Les abysses sont les régions les plus profondes des mers et des océans. Un abysse désignait un abime. Ce nom est emprunté au latin chrétien abyssus attesté depuis le 4ème siècle au sens « profondeur de la mer », attesté fréquemment au même sens en latin médiéval. Ce terme technique du vocabulaire de l'océanographie est entré tardivement dans la langue sous la forme plurielle, et s'emploie aussi au singulier.
Un terrain abyssique constituait les abysses des fonds océaniques anciens.
L'abyssobenthos est l'ensemble des organismes qui vivent à la surface ou dans les sédiments du plancher abyssal.
Une zone abyssopélagique est située à une profondeur comprise entre 2000 et 6500 m, la faune abyssopélagique y vit.
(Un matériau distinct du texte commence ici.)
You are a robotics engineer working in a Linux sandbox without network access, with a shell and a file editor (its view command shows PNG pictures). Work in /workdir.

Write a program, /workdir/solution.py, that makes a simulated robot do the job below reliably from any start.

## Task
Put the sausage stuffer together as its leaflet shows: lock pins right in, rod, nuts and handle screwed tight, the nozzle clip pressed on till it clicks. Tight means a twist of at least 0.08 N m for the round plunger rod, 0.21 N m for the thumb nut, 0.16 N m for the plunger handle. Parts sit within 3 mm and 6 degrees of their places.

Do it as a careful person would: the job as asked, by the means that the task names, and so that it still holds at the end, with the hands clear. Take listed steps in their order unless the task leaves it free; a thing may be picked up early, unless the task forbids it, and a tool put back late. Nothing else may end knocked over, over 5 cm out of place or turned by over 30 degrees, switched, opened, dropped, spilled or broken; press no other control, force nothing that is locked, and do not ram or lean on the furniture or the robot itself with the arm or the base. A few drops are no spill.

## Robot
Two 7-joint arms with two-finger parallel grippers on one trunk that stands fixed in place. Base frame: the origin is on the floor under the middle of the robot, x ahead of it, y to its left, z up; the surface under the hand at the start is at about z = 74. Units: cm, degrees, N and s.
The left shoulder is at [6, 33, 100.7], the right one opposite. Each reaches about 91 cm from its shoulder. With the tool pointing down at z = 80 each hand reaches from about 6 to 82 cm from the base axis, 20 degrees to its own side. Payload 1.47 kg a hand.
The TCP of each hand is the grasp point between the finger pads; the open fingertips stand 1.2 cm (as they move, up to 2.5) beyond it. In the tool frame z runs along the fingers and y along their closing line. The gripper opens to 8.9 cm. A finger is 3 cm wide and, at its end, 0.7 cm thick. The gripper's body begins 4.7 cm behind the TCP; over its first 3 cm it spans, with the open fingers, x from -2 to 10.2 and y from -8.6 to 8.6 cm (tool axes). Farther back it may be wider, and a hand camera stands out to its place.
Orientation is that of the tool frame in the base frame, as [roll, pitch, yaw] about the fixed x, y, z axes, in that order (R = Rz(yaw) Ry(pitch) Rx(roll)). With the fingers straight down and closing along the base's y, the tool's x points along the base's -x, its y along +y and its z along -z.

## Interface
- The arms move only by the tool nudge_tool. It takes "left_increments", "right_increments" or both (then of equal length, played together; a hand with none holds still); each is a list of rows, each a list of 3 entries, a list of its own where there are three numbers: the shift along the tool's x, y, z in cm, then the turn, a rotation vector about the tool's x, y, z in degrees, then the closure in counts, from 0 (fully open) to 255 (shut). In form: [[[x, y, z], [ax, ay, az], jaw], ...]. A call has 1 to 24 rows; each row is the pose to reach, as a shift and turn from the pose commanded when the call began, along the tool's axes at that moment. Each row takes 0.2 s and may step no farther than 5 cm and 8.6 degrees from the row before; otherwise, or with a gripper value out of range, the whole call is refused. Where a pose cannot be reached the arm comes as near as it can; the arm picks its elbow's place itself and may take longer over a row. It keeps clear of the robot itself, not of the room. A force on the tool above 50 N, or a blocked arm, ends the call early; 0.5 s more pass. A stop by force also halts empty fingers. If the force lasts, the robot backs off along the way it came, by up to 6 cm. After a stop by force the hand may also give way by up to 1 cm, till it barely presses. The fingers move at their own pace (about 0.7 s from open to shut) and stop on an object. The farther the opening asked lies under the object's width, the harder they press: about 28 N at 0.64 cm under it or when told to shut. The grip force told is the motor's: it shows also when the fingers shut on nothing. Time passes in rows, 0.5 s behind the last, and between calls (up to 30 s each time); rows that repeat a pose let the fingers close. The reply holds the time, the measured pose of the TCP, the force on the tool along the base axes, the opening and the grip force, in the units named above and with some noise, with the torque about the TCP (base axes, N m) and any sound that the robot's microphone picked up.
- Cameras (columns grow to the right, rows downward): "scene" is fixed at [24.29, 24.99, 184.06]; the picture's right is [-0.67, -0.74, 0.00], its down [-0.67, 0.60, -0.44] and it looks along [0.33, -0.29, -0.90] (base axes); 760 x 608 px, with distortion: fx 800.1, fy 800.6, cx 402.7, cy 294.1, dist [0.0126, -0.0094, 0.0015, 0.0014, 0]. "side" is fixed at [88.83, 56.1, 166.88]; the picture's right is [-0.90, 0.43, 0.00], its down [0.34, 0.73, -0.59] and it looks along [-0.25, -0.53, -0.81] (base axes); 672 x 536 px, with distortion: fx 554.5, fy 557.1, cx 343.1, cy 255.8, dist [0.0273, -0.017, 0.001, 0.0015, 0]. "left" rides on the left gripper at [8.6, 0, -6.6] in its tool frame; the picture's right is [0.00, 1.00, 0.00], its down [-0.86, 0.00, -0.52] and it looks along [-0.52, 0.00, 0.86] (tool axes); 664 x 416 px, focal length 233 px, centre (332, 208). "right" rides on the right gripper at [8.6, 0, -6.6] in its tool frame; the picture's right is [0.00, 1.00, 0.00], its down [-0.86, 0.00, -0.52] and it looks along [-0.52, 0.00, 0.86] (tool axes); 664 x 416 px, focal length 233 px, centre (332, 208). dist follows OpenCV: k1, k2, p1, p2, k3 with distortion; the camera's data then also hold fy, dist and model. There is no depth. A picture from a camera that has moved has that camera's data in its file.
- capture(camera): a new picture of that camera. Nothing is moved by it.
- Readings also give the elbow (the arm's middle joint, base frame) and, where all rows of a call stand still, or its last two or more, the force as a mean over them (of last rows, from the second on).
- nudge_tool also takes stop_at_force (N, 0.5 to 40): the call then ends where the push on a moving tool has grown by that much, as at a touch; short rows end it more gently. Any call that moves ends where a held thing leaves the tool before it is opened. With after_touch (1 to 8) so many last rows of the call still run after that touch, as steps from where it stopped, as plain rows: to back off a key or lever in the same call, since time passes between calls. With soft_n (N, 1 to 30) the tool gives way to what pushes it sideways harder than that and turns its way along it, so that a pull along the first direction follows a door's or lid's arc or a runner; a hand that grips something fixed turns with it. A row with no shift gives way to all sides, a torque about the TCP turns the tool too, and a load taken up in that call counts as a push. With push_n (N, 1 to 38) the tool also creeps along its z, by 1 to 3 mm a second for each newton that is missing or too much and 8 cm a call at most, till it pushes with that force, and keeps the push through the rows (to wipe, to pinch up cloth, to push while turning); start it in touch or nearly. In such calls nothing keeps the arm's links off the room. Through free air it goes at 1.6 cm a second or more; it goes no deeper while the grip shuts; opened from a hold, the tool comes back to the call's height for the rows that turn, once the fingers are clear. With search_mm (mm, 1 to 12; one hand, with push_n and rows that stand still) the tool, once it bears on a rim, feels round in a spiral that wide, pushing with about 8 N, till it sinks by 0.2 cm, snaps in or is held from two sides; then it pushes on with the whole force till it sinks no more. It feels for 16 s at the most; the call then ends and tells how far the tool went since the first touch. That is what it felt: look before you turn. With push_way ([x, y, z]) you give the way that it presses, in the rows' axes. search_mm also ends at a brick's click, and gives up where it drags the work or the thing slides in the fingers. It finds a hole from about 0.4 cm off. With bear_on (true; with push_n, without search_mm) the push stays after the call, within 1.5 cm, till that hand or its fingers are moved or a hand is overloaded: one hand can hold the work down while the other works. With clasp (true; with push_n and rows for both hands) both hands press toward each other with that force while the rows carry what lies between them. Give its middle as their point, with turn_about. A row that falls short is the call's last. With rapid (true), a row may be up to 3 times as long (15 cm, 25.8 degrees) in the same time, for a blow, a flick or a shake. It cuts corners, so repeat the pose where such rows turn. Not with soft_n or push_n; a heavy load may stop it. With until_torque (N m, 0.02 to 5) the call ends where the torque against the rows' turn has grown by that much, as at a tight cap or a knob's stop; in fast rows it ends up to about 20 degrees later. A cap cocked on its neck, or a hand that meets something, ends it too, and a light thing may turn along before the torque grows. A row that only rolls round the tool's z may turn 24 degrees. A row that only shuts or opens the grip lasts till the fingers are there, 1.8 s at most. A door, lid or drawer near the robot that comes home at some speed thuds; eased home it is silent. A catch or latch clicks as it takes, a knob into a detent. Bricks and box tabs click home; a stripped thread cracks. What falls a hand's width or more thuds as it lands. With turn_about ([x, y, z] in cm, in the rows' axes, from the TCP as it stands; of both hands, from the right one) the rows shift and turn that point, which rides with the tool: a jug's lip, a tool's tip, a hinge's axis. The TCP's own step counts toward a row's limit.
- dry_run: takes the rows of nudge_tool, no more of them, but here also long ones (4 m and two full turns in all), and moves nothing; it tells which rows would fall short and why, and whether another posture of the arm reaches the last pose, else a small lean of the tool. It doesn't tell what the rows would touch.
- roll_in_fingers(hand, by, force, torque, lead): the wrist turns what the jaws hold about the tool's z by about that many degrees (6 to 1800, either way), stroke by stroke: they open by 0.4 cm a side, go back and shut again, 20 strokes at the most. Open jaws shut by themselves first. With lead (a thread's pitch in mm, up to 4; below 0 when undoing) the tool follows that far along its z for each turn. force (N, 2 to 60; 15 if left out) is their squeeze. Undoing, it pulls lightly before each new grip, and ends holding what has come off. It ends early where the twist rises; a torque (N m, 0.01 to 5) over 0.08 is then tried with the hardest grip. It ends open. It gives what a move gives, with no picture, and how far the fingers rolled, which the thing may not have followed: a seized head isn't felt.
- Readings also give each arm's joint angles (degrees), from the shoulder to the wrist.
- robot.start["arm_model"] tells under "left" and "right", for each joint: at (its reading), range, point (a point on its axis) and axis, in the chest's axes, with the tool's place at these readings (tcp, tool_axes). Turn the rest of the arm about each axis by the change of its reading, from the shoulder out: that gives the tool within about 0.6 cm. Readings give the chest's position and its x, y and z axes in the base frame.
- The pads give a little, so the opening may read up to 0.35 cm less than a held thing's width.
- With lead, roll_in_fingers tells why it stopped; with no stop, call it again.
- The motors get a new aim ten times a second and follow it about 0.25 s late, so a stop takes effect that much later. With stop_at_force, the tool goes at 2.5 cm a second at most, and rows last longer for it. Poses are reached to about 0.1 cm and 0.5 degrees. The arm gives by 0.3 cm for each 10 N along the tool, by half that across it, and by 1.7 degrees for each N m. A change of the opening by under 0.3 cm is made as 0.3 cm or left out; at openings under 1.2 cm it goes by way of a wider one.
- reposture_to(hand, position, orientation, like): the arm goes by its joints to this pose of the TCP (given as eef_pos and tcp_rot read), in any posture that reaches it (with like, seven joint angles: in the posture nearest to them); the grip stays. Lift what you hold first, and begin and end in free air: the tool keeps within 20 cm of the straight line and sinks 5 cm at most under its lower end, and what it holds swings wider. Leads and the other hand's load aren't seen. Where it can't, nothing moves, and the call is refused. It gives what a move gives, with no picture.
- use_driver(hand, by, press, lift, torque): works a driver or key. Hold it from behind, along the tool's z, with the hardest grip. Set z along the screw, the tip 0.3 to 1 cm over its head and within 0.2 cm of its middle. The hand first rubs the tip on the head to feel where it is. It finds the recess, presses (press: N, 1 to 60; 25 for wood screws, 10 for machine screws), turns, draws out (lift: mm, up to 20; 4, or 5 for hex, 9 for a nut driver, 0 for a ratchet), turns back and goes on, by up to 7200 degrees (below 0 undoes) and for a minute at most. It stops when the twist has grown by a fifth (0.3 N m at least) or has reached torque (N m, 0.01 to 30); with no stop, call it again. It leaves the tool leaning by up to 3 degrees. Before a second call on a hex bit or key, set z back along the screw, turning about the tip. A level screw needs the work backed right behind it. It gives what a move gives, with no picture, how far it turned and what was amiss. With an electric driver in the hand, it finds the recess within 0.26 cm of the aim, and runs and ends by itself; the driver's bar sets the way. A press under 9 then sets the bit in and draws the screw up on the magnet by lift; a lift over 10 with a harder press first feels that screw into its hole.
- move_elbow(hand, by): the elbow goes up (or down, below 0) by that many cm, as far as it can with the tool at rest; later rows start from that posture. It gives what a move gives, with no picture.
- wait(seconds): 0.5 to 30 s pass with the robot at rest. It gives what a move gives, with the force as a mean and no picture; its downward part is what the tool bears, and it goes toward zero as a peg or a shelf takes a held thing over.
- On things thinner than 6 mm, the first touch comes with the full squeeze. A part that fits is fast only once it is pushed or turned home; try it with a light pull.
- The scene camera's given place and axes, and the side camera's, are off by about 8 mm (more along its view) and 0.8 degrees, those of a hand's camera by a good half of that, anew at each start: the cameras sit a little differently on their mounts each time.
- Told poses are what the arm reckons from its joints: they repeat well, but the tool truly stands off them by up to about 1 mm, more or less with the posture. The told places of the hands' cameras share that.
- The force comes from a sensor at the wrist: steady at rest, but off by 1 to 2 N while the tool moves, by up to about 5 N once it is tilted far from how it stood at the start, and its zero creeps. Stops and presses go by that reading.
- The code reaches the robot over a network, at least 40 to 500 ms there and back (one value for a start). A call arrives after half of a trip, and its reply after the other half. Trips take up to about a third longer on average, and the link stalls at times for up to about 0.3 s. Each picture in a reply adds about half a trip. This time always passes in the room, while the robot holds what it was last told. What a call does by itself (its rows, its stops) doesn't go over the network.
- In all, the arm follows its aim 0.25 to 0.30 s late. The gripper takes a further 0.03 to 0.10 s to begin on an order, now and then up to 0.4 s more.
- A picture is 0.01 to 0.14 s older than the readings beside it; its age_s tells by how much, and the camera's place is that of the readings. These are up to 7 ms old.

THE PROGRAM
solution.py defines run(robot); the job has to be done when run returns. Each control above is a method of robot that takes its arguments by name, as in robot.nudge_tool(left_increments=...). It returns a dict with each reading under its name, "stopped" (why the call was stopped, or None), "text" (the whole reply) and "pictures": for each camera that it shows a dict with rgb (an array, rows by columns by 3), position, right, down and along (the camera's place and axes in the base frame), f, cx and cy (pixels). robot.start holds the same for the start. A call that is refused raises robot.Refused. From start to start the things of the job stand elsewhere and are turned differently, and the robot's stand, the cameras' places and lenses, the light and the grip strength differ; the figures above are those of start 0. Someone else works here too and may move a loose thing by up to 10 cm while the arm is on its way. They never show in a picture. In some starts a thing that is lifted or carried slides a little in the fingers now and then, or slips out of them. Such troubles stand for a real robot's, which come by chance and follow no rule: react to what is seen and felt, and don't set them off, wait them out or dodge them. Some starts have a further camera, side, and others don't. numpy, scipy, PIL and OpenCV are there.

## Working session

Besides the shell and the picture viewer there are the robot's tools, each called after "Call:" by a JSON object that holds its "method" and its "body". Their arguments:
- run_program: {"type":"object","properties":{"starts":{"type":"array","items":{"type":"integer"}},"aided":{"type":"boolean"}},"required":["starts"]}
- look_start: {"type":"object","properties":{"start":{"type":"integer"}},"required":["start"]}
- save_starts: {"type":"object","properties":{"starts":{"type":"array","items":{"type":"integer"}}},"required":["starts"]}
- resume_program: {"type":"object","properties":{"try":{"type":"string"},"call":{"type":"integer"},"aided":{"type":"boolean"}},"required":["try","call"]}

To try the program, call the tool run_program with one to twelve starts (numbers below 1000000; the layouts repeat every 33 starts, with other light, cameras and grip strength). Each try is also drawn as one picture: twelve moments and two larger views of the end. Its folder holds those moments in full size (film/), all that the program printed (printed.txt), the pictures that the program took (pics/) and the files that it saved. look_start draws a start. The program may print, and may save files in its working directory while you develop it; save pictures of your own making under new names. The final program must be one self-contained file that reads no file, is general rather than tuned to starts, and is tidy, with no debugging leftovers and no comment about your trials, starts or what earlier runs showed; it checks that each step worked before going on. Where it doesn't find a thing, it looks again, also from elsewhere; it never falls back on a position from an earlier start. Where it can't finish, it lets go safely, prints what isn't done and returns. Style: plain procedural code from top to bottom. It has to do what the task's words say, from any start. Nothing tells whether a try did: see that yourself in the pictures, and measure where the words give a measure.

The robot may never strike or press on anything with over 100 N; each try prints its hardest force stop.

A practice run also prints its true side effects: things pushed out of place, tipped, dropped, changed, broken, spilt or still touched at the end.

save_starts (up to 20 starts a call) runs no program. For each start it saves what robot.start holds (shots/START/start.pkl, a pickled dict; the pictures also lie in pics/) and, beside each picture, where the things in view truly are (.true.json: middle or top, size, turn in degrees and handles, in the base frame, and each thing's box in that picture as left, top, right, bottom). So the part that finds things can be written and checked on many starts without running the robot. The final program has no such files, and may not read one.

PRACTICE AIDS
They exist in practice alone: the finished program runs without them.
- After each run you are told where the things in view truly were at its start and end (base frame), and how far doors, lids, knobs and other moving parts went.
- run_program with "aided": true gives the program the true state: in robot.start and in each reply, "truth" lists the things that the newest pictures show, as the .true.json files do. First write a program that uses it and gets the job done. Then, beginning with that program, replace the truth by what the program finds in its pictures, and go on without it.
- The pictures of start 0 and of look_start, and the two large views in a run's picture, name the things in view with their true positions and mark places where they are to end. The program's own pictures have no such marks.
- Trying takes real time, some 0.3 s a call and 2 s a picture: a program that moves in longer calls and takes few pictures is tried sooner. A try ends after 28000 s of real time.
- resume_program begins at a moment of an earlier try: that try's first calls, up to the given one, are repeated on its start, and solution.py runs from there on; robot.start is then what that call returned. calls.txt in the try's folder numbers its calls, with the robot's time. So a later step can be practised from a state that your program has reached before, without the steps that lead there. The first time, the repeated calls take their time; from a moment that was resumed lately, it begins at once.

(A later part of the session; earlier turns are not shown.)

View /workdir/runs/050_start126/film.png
Ce mot, composé d'abysse et de pélagique, semble être un néologisme d'auteur. Il risque de prêter à confusion : en effet, abysso- (abysse, abyssal) évoque la zone abyssale ou zone des eaux profondes, et -pélagique caractérise traditionnellement la zone de surface de haute mer ; entre la zone pélagique et la zone abyssale s'étend la zone bathyale : -pélagique fonctionne ici comme un suffixe formateur désignant la mer envisagée dans sa structure verticale.
Les dérivés abyssin et abyssinion sont aussi cités : CNRTL.